In trying to explain the frustrating earnings reports of Macy's, Nordstrom and other traditional retailers, it's easy to go back to the brick metaphorand-
Mortar retail is dying, only e-
Business can save it from extinction.
The results of large discount stores such as Walmart and Target this week are likely to strengthen this.
After all, a cursory look at the stock charts of Amazon and other retail giants seems to be able to tell you everything you need about who won the fight for shopping dollars.
But look deeper.
Business sales trends tell a different story.
This shows that online shopping has not yet become the elegance that retailers want, when they start putting billions of dollars into new websites, used to order all items from books to dog food or touch the screen when the mouse clicks. In fact, e-
Business sales growth at companies like Wal-Mart, Nordstrom, Gap and JC Penney has actually been slowing down, although these companies have invested more money to boost online sales.
Nordstrom, an early adop for online shopping, received unexpected revenue last quarter due to unplanned discounts taken in response to a drop in shopper traffic ---
In stores and online.
Macy's also felt a similar slowdown in traffic: trading volumes, including store and online sales, fell by 3.
Compared with the previous year, the most recent quarter was 6%. Total U. S. e-
Commercial sales still outpace physical stores. and-
Mortar position, an increase of 14.
Compared to the previous year, the percentage of the most recent quarter was 1.
According to the Census Bureau, total retail sales increased by 7%.
But peel off sales on Amazon. com --
Products sold by Amazon itself, as well as goods sold by third parties ---
Great changes have taken place in the picture:Amazon e-
Business sales grew by only 4.
The second quarter increased by 5% from the same period last year, below 10.

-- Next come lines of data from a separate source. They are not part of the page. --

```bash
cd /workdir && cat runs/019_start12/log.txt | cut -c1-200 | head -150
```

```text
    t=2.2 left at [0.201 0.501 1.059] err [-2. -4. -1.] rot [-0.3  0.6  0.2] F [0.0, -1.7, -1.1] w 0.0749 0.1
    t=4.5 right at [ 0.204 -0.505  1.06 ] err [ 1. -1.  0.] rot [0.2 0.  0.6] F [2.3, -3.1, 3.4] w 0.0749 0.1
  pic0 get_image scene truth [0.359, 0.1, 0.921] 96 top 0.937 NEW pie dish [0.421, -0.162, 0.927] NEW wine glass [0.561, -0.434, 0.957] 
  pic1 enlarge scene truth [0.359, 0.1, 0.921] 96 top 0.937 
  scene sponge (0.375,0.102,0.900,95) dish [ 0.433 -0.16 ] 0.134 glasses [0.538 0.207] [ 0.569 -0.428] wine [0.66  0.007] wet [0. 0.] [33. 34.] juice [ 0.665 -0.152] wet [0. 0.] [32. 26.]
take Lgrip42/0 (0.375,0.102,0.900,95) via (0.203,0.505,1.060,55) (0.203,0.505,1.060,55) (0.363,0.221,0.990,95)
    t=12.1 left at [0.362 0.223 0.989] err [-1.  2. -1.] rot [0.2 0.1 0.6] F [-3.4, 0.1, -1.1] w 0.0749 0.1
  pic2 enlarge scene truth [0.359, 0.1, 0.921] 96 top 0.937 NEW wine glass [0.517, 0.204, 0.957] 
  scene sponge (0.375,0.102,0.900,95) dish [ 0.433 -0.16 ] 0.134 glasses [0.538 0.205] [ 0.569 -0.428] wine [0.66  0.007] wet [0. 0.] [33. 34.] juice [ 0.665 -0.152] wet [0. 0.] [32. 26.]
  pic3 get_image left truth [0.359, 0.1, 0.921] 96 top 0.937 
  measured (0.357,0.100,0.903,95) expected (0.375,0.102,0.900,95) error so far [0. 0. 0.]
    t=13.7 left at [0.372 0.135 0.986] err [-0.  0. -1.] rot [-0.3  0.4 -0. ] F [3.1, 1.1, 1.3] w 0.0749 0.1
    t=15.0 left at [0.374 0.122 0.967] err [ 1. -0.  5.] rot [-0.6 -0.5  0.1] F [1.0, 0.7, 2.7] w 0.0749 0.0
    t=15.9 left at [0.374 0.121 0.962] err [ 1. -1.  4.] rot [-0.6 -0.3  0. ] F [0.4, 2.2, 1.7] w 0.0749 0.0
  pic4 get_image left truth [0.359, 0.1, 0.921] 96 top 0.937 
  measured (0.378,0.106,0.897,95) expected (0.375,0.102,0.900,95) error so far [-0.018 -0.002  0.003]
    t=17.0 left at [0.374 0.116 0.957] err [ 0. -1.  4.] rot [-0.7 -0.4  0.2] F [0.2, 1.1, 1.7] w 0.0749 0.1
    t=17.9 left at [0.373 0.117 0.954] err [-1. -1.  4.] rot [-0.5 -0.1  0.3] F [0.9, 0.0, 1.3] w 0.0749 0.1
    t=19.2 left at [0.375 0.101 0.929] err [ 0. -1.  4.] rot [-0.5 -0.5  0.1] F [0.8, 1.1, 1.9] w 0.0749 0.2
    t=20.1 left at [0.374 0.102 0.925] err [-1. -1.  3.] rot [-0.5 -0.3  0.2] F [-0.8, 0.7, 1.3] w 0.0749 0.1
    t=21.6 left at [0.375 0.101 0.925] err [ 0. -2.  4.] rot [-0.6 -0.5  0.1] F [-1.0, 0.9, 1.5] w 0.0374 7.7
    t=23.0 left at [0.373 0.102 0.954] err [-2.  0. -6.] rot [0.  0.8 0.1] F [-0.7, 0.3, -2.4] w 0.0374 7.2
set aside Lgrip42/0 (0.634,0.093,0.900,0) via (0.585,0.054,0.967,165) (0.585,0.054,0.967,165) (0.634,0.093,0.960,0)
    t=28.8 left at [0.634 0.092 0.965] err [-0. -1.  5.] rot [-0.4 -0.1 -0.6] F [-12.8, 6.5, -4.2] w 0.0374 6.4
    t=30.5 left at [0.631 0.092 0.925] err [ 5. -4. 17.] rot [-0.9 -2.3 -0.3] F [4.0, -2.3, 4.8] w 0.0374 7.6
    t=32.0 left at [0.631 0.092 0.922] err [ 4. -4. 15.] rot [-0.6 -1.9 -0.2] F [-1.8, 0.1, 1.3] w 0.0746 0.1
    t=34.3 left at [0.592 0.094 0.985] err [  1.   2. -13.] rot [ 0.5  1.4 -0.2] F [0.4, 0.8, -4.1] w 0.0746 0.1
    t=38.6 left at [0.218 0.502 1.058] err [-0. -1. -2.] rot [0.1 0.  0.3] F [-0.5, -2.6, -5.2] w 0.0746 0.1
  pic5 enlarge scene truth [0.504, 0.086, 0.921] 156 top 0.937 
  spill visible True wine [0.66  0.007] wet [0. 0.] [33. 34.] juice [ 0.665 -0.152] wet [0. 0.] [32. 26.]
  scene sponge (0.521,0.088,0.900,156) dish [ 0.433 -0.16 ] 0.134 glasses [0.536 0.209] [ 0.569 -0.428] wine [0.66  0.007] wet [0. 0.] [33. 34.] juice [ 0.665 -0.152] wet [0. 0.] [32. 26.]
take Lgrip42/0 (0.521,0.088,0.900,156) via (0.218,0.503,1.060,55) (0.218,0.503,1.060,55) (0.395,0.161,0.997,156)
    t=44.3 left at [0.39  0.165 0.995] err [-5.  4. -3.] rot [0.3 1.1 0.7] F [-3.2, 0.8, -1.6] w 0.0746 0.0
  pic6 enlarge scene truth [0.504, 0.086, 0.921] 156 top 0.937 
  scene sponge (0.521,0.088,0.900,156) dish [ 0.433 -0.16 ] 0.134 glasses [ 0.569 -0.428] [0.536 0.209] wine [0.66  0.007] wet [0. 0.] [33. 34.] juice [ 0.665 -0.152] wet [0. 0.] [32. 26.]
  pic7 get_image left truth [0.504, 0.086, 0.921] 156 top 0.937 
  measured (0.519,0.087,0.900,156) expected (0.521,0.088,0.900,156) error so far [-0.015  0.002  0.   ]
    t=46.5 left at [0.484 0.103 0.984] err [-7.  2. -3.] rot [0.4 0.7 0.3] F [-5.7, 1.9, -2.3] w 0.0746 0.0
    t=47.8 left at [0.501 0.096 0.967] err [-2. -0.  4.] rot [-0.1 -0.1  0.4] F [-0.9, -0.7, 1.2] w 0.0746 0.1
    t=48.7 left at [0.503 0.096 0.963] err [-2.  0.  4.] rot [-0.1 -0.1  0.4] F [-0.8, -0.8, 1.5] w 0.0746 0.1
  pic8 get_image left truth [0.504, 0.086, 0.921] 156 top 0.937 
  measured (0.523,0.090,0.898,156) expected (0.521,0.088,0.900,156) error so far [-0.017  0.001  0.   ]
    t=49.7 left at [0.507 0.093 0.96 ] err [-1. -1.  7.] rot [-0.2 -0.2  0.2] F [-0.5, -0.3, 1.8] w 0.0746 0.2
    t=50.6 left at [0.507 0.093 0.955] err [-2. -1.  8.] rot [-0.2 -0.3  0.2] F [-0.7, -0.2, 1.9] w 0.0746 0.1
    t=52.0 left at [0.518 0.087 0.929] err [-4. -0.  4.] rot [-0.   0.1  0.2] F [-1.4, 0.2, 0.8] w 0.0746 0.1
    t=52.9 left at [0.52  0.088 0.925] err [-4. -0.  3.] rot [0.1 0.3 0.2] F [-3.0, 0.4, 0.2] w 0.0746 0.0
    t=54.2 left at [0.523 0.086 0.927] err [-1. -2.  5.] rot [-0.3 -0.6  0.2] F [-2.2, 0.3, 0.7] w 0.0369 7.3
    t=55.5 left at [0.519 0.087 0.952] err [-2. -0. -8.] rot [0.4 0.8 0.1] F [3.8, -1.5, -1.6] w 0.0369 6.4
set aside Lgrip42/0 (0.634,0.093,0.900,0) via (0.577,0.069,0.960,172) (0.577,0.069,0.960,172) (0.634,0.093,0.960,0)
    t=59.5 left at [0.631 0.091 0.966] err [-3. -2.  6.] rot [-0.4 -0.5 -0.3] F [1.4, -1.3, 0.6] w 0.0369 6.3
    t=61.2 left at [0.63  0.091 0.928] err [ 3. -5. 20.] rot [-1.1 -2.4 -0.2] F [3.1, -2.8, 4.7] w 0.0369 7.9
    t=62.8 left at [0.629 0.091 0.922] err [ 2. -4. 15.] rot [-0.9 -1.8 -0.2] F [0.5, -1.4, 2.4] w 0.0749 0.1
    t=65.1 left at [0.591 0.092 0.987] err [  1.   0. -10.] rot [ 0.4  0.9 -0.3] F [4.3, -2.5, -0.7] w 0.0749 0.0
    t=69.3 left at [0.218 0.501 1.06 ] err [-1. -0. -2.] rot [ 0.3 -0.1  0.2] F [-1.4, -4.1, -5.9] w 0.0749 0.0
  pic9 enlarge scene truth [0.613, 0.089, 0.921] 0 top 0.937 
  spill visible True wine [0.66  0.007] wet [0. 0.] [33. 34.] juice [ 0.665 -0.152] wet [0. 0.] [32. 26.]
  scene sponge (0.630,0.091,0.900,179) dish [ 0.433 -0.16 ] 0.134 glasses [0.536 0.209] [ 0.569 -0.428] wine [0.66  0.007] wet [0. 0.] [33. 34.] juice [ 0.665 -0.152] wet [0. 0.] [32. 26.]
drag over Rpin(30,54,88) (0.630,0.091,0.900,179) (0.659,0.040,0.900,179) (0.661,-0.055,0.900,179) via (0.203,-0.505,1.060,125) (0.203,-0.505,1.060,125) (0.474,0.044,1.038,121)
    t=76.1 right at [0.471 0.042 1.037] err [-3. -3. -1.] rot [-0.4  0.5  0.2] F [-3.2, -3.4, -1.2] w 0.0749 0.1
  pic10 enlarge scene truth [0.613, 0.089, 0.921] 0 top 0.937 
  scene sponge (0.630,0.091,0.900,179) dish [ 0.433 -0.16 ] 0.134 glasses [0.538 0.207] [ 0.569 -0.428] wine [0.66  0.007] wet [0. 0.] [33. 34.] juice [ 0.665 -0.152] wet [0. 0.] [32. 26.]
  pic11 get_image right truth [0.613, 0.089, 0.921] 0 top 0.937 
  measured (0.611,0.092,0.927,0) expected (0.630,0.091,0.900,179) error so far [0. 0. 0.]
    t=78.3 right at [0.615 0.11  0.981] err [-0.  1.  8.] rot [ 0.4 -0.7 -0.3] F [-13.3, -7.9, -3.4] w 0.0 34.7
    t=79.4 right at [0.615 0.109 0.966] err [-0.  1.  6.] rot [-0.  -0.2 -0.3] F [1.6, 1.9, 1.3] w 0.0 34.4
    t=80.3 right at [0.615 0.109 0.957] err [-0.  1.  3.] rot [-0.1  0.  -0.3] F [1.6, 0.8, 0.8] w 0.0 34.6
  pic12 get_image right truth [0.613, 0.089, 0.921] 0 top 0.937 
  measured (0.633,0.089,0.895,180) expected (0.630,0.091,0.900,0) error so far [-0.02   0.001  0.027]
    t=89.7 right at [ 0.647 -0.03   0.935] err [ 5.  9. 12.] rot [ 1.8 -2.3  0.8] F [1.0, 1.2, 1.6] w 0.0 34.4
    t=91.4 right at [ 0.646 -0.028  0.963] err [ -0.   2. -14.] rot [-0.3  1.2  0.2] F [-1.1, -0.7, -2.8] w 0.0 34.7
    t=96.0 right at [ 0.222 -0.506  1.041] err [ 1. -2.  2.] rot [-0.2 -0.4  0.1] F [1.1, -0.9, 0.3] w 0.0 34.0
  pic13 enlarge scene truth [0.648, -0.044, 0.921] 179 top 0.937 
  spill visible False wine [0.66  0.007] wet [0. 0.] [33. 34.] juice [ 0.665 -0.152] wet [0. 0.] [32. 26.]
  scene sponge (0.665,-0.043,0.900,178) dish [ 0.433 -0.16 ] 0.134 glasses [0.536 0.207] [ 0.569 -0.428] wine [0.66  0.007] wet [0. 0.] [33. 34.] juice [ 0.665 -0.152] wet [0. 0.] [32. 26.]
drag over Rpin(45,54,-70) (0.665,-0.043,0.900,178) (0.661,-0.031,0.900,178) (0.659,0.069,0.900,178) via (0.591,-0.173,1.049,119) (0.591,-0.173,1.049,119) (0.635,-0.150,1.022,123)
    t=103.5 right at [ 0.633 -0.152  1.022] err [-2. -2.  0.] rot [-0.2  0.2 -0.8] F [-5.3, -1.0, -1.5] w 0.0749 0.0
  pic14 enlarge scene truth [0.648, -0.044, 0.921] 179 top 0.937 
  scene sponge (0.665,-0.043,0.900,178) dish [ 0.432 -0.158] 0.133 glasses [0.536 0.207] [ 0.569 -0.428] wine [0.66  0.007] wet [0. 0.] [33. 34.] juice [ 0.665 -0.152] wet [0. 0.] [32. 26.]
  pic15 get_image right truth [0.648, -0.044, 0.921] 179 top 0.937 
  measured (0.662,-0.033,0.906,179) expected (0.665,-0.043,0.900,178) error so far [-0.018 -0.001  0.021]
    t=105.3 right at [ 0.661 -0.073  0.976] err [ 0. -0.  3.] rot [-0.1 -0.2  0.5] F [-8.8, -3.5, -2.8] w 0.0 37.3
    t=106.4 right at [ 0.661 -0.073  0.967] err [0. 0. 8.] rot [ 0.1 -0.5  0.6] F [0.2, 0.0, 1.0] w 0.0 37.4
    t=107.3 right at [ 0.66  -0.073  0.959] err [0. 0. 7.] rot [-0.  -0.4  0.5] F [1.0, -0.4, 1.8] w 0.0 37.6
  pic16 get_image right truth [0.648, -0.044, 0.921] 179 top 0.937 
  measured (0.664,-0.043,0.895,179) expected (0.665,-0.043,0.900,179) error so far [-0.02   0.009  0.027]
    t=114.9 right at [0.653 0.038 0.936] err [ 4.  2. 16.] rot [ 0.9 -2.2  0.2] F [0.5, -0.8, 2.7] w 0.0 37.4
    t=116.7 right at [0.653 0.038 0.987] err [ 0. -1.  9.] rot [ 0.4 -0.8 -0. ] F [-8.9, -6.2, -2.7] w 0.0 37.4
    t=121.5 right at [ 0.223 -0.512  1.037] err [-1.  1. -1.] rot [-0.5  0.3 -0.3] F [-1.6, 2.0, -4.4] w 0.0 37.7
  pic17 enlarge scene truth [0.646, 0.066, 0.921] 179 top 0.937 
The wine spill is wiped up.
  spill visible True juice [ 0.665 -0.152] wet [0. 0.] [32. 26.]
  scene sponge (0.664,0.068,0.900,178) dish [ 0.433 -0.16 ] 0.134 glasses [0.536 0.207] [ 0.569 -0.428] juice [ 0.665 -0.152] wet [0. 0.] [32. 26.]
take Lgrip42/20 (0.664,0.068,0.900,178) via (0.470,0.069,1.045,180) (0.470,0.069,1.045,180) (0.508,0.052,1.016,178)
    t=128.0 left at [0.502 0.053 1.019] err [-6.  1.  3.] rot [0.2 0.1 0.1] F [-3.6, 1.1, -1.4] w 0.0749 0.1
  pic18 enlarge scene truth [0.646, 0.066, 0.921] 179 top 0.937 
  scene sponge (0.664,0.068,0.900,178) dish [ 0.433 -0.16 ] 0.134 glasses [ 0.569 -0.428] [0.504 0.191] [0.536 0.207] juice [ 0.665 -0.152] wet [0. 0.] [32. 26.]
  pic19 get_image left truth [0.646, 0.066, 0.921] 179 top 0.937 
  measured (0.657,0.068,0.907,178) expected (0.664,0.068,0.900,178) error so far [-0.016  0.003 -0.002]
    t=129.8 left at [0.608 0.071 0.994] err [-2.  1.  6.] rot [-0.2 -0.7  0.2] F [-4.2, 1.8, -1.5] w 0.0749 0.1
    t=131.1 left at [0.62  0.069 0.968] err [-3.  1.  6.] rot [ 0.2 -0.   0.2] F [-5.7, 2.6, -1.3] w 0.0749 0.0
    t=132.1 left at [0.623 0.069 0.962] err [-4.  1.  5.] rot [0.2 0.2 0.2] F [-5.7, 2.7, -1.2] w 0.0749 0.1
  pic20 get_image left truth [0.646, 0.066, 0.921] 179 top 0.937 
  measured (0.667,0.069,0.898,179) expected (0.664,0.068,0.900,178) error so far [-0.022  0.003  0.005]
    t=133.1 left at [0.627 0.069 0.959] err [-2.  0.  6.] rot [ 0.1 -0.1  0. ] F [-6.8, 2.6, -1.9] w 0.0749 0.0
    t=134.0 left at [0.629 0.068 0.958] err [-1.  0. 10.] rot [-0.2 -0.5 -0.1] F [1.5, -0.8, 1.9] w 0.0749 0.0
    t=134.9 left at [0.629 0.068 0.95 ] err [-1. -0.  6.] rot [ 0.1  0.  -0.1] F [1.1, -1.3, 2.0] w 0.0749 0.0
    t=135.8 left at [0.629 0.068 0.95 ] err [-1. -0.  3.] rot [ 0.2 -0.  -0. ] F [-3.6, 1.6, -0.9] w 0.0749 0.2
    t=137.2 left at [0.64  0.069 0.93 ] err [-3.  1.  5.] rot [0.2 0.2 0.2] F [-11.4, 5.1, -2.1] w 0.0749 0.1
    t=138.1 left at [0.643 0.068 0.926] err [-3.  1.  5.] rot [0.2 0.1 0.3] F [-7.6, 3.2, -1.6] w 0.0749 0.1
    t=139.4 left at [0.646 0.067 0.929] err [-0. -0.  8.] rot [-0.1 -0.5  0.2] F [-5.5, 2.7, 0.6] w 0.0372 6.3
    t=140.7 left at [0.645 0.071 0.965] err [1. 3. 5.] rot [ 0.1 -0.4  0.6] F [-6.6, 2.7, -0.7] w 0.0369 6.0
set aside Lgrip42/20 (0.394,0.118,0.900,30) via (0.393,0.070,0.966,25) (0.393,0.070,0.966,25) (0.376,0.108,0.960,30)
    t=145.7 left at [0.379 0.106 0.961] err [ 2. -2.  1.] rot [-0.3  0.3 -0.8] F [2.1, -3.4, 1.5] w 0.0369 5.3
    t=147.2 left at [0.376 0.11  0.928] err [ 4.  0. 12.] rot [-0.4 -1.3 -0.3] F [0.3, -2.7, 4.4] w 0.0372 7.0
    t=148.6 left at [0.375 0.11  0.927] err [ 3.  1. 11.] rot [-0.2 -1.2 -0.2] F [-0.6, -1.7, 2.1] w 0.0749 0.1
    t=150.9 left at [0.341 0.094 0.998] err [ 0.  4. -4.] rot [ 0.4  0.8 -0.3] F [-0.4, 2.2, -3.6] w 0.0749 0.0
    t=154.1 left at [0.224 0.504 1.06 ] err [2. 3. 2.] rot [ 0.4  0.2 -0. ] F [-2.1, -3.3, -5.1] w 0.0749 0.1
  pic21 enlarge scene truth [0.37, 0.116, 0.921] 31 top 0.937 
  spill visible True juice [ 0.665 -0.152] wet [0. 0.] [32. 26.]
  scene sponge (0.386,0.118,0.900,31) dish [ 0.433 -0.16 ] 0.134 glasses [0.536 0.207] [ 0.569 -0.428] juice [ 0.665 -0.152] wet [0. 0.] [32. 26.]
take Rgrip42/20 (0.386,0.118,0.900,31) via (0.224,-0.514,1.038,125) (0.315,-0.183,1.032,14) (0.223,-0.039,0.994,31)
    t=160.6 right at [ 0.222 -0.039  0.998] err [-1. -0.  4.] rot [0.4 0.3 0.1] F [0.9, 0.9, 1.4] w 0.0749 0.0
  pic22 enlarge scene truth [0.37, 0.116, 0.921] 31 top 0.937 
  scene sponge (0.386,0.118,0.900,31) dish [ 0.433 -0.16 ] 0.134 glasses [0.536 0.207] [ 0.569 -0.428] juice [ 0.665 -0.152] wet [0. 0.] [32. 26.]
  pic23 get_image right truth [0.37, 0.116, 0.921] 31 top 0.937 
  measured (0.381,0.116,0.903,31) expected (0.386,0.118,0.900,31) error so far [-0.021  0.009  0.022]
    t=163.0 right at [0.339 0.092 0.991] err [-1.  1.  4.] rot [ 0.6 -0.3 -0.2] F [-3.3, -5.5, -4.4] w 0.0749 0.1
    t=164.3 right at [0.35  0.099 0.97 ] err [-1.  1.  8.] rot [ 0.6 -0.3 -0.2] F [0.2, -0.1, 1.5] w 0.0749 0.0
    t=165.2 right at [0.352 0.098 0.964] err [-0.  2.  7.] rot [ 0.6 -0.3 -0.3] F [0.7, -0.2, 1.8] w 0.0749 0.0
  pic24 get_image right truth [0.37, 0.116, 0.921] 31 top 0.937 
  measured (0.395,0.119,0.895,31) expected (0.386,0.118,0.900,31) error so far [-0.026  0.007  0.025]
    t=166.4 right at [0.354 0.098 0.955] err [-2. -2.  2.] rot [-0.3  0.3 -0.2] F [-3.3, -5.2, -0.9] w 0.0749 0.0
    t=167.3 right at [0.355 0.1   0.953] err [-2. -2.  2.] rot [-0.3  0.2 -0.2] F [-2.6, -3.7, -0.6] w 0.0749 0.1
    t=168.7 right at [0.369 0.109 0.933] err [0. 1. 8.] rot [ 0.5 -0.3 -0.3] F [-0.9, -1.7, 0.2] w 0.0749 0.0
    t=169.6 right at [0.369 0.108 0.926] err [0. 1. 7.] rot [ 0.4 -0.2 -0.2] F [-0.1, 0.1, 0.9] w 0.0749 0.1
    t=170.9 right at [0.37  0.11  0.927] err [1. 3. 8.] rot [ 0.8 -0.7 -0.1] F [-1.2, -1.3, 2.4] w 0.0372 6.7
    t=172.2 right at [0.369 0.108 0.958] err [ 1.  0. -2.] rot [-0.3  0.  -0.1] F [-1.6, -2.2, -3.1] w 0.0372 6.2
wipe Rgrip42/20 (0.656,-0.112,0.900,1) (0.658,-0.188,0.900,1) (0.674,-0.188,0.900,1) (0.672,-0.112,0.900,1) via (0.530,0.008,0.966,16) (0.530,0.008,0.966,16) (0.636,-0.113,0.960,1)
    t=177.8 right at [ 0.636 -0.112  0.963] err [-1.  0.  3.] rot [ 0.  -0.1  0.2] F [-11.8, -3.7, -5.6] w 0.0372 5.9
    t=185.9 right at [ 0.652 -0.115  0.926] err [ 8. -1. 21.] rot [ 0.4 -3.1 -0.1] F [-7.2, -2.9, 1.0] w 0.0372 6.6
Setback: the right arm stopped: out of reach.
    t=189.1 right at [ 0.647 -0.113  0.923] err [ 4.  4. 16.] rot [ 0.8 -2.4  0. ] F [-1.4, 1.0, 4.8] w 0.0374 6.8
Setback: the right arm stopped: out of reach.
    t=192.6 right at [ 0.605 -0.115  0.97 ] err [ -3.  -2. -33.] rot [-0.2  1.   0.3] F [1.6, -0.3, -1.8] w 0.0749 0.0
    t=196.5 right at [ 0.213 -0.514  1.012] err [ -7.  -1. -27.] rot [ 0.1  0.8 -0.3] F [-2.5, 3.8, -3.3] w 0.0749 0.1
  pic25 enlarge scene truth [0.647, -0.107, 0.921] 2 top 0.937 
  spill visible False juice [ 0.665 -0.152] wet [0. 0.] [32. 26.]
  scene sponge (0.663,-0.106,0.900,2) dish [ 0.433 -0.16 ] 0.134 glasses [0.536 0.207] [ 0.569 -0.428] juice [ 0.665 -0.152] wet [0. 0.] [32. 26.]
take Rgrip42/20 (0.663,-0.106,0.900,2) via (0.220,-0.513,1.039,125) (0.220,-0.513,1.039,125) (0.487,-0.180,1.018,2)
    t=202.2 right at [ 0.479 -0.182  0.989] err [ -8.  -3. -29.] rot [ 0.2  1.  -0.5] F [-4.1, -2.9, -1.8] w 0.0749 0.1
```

According to Wolf Research's Aram Rubinson analysis, the second quarter of this year growth of 5%.
Today, as wages rise, gas prices fall and inflation remain stagnant, Americans have more money in their wallets.
However, the share of their income for retail spending is steadily declining, such as a smaller proportion of discretionary dollars for clothing and food, a larger proportion of health care, and education.
The slow growth of established stores suggests that when retailers build shiny new websites and spend billions of dollars on engineers, warehouses and shipping, they don't actually find new customers.
On the contrary, online sales seem to be at the expense of the dollar of the shoptin store ---
Especially for larger chains, where more shoppers can already easily buy goods.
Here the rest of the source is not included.